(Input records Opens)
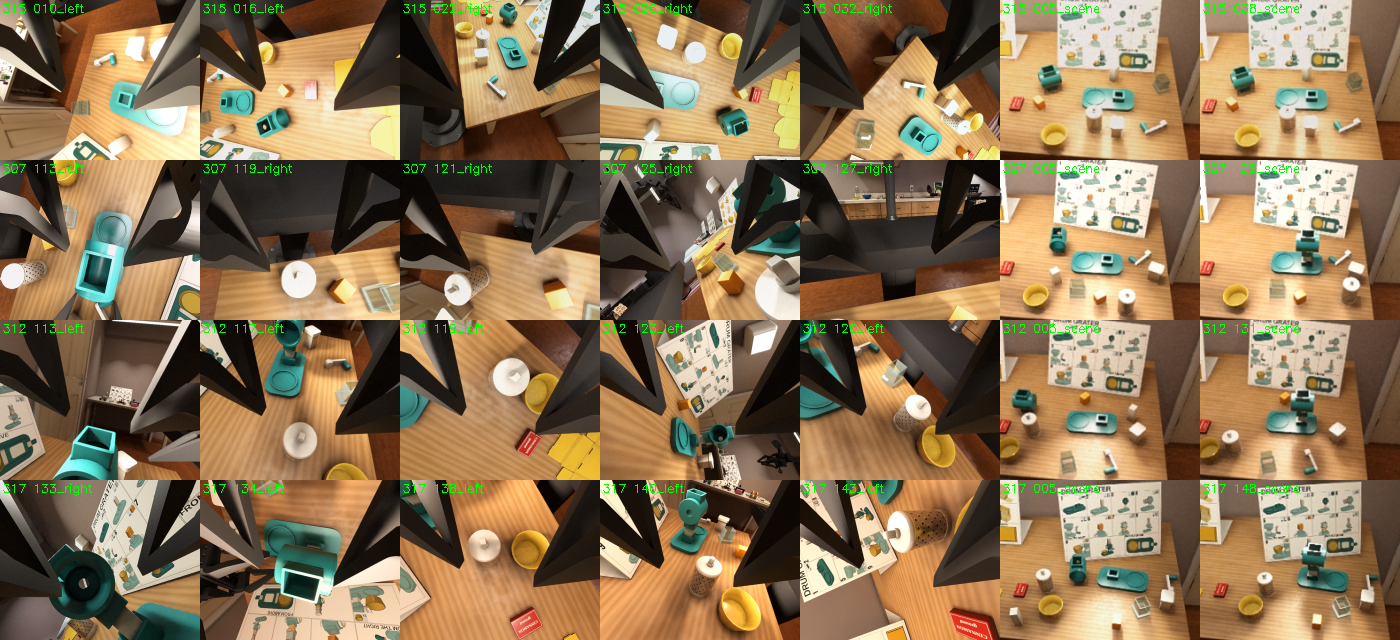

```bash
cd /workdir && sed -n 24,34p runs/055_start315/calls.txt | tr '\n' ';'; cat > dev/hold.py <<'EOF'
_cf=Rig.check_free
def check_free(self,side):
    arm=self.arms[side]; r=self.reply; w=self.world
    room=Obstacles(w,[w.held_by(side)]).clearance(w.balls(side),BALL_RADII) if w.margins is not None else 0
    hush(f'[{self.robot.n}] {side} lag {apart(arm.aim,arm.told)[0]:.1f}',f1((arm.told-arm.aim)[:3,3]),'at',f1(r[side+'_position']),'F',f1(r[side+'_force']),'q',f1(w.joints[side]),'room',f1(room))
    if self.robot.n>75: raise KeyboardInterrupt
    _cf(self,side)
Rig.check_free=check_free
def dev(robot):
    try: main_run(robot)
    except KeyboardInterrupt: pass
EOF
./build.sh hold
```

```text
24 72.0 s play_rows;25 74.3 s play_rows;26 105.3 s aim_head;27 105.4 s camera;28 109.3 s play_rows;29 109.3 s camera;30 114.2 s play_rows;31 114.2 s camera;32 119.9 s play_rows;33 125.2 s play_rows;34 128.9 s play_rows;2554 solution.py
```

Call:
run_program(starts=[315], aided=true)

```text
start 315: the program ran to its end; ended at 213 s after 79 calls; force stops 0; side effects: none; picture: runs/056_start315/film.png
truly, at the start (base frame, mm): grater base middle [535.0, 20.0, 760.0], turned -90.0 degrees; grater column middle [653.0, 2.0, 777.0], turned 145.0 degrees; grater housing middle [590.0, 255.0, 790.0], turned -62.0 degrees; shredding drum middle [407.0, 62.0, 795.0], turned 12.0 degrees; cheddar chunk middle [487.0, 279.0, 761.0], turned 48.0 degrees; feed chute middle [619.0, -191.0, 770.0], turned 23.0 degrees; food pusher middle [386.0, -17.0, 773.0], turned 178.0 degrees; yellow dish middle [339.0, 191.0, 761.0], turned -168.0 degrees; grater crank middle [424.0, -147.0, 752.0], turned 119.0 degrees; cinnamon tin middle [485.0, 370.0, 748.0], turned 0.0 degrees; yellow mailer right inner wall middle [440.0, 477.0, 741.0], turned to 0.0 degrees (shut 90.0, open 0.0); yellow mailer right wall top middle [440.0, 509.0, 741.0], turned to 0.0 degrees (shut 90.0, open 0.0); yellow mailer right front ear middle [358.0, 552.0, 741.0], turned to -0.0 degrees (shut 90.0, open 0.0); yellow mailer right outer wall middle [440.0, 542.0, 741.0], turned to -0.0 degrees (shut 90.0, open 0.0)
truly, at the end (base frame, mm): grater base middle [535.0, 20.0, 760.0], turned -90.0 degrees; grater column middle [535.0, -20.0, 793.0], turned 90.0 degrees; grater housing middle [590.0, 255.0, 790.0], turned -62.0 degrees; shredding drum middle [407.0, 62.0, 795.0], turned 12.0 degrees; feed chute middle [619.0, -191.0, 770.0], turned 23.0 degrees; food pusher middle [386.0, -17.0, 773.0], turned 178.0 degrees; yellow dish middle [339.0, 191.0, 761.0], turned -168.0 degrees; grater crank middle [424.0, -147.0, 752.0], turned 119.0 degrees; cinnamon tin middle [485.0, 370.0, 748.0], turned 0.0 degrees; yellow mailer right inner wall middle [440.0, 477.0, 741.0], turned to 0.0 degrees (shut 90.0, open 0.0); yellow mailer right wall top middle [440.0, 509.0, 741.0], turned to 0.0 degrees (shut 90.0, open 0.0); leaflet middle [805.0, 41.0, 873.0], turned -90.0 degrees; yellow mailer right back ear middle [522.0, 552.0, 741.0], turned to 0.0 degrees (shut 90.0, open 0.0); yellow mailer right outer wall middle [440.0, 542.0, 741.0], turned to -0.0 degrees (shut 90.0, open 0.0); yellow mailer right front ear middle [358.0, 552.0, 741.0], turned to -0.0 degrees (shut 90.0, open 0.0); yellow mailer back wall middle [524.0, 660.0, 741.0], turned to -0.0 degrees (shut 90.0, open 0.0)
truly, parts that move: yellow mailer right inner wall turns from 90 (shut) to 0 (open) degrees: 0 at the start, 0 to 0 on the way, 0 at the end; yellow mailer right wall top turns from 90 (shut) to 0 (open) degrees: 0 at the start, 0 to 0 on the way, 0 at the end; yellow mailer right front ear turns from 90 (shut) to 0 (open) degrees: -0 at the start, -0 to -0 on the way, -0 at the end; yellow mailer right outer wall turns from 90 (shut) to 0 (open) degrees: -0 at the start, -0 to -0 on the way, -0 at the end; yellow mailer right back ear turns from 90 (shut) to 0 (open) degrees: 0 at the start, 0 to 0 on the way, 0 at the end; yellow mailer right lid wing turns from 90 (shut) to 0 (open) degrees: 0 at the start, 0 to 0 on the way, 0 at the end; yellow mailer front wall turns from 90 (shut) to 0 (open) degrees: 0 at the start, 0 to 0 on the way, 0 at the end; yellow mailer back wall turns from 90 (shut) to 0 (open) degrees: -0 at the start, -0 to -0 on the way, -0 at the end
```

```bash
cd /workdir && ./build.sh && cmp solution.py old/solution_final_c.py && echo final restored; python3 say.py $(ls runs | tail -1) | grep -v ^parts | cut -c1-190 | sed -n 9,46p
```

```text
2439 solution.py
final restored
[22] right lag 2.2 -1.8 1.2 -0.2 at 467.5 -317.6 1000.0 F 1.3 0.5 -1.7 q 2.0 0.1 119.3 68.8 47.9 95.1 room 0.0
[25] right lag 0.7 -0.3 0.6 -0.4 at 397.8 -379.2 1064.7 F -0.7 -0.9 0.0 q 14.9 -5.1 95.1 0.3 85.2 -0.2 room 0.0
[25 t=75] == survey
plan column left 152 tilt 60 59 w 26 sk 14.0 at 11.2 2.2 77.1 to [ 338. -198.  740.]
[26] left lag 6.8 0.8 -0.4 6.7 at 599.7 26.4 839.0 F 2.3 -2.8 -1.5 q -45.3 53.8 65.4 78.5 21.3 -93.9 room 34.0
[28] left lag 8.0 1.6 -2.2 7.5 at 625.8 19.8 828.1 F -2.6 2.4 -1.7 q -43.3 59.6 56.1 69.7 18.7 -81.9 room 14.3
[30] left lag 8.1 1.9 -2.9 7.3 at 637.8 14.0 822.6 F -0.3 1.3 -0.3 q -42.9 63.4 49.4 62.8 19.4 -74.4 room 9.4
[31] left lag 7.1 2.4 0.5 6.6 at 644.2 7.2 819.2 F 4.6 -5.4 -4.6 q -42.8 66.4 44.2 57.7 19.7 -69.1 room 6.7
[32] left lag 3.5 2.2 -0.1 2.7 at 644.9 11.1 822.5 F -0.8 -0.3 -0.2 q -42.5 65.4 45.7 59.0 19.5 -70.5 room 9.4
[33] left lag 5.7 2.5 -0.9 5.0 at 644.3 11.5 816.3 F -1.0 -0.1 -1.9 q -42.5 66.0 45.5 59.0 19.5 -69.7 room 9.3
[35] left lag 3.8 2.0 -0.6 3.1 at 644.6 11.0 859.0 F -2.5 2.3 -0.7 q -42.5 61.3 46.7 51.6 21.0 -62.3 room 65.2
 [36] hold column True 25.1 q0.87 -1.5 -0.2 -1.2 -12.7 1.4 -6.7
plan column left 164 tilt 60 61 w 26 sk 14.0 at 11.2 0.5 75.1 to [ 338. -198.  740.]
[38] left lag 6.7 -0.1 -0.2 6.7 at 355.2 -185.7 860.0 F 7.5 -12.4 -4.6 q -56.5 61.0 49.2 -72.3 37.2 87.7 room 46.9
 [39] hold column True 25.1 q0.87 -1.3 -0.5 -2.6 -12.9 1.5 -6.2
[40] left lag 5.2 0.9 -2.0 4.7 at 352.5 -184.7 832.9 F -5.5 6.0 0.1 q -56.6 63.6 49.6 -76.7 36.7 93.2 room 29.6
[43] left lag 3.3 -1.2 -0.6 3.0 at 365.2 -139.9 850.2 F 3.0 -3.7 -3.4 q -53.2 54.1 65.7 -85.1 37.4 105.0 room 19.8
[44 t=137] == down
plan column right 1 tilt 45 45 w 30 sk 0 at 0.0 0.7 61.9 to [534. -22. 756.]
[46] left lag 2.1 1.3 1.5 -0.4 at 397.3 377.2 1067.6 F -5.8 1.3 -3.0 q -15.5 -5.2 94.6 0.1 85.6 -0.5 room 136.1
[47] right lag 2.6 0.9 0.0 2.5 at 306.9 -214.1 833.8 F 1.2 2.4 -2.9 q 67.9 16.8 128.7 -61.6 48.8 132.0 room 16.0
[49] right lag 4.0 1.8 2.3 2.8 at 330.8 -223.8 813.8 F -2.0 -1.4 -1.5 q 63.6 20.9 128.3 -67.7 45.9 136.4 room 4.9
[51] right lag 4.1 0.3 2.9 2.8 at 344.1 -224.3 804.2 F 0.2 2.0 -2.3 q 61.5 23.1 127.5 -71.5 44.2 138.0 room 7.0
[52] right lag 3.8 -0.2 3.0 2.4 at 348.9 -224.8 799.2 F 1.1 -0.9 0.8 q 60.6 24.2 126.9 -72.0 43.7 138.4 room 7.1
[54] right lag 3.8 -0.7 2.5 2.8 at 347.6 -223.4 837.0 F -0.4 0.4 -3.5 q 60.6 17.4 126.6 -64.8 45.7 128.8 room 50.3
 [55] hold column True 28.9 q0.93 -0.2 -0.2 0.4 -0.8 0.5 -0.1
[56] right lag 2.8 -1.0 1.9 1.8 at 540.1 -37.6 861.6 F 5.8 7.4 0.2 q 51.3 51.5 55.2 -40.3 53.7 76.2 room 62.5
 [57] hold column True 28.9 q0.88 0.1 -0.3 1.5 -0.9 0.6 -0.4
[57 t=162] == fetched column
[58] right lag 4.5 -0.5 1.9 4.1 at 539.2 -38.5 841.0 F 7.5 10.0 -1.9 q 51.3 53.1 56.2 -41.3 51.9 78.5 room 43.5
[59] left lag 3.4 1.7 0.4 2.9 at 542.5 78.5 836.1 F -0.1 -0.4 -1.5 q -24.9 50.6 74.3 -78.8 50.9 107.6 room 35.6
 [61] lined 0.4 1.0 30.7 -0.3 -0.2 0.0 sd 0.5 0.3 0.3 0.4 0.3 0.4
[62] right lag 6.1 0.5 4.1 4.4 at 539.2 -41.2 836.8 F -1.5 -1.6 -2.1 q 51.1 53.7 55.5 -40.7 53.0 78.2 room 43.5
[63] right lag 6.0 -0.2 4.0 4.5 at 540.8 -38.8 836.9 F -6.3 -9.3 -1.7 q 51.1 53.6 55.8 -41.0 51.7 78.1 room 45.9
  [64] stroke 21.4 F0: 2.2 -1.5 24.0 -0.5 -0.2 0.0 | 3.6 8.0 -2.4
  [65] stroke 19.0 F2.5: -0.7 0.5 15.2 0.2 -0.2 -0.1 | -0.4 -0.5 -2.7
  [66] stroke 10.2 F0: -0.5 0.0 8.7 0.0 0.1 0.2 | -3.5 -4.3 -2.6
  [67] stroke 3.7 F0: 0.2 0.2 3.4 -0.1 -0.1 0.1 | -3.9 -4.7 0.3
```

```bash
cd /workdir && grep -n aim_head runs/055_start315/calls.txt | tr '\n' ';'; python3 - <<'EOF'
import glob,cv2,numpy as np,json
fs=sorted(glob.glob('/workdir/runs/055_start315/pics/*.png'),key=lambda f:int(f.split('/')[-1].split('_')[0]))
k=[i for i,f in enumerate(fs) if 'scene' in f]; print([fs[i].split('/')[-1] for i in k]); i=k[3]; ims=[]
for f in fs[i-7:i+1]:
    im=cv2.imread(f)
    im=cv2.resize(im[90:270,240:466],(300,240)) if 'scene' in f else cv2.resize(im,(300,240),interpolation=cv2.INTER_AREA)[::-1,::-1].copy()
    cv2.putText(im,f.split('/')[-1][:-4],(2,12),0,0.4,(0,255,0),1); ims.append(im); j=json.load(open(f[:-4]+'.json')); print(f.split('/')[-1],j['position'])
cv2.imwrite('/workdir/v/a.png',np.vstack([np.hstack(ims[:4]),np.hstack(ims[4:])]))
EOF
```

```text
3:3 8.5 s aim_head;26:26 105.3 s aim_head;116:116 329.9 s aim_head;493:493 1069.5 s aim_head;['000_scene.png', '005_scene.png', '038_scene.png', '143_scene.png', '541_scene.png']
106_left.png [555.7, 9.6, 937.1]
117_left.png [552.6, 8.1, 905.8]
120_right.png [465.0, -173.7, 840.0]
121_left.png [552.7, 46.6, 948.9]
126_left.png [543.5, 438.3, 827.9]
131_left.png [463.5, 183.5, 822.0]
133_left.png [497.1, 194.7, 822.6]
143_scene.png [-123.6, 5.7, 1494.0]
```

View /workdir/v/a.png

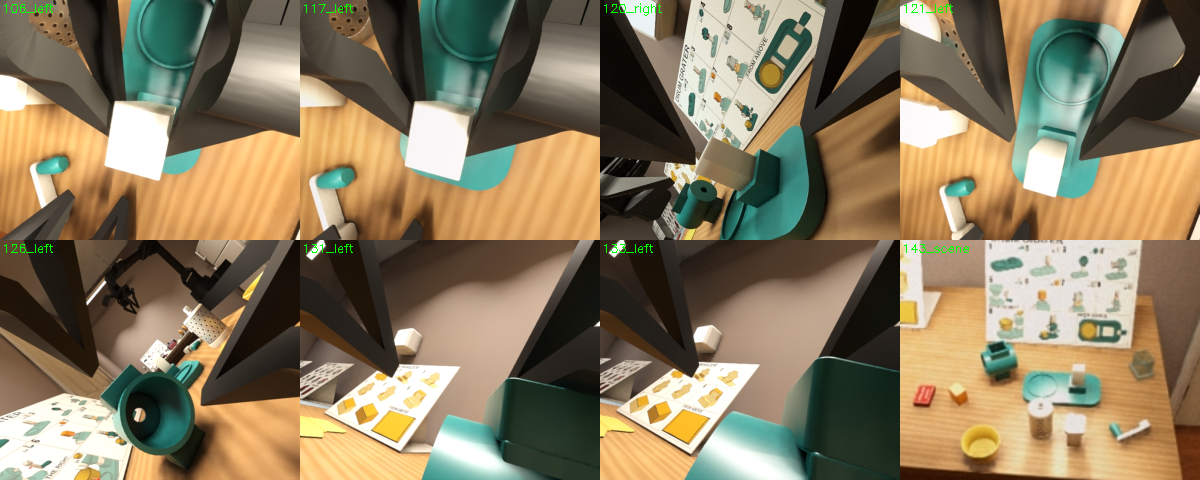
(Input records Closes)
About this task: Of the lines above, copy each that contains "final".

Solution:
cd /workdir && ./build.sh && cmp solution.py old/solution_final_c.py && echo final restored; python3 say.py $(ls runs | tail -1) | grep -v ^parts | cut -c1-190 | sed -n 9,46p
final restored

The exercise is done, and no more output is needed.